🌱 AI RoI and Adoption Measures

What measures can be used for RoI of AI? The article Why Utah Uses More AI Than California? (Why Utah Uses More AI Than California?) makes some attempt (unsuccessfully, I would argue) to identify some ways of measuring it:

Enterprise ROI
– Claim: 95% of organisations see zero measurable ROI from GenAI despite $30–40B investment.
– Source: MIT report, The GenAI Divide: State of AI in Business 2025.

Consumer monetisation
– Claim: Only ~3% of consumer AI users pay; for ChatGPT specifically 2–5%.
– Source: OpenAI usage data (Sept 2025) and Menlo Ventures survey (2025).

Work v personal use
– Claim: ChatGPT usage has moved from ~50/50 work–personal in June 2024 to ~70% personal in Sept 2025.
– Source: OpenAI usage report (2025).

Augmentation vs automation
– Claim: Wealthier countries lean toward augmentation over automation.
– Source: Anthropic AI Usage Index (2025).
– Interpretation (author’s): this shows “delegation failed.”

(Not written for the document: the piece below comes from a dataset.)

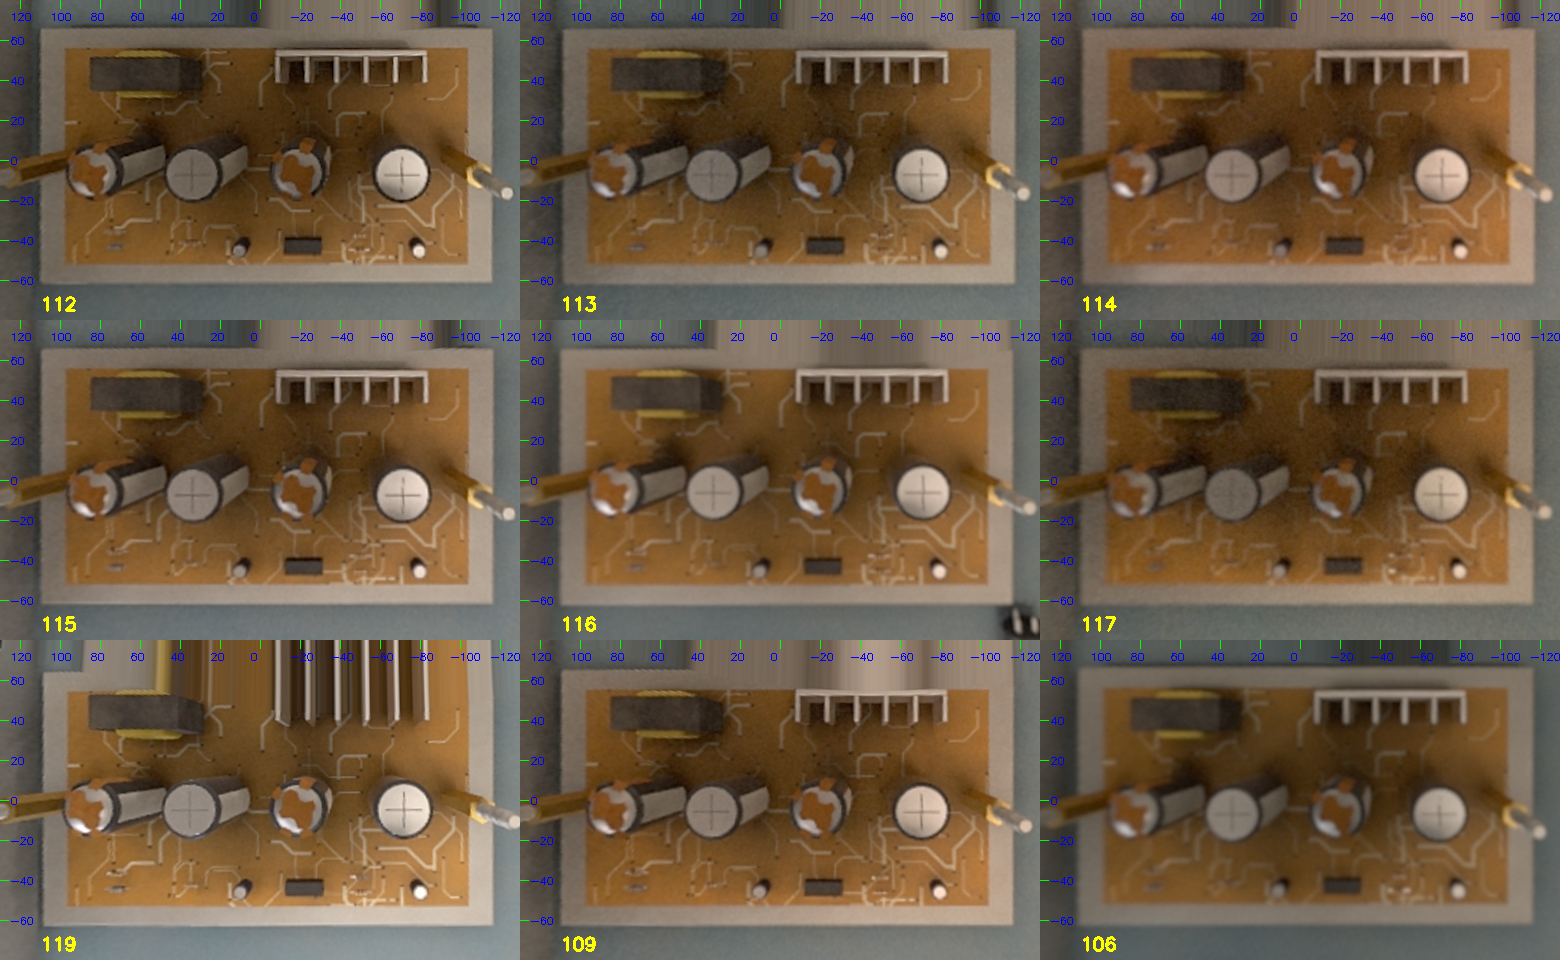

"Productive use" vs “comfort use”
– Claim: Growth area is “expressing” (emotional/sounding board use) vs “asking” or “doing.”
– Source: OpenAI usage report (2025).
– Interpretation (author’s): this is non-productive use.

My thoughts on this article:

Blurring consumer and enterprise evidence
– The article collapses two distinct issues: enterprise ROI (MIT) and consumer willingness-to-pay (OpenAI, Menlo). They are different dynamics and should be analysed separately.

Misattributed motivation
– Author wrongly applies organisational motivation (economic output) to individuals. Employees adopt AI for ease of use, relief from effort, or job interest; organisations adopt AI for measurable output gains.

Expressing as productivity
– Article dismisses expressive use (e.g. "I am feeling overwhelmed with my work tasks, help me order my thoughts") as “comfort use” rather than "productive use". I would argue that augmented cognition (clarifying thinking, reducing overwhelm) is a legitimate productivity gain, though not yet captured in ROI frameworks.

Narrative vs data
– The “delegation failed” line is not from Anthropic, but the author’s gloss. Other explanations exist (labour costs, skills, incentives in different economies).

Lack of a framework
– None of the sources provide a coherent framework for measuring AI ROI. The article inherits this weakness, critiquing without offering structured alternatives.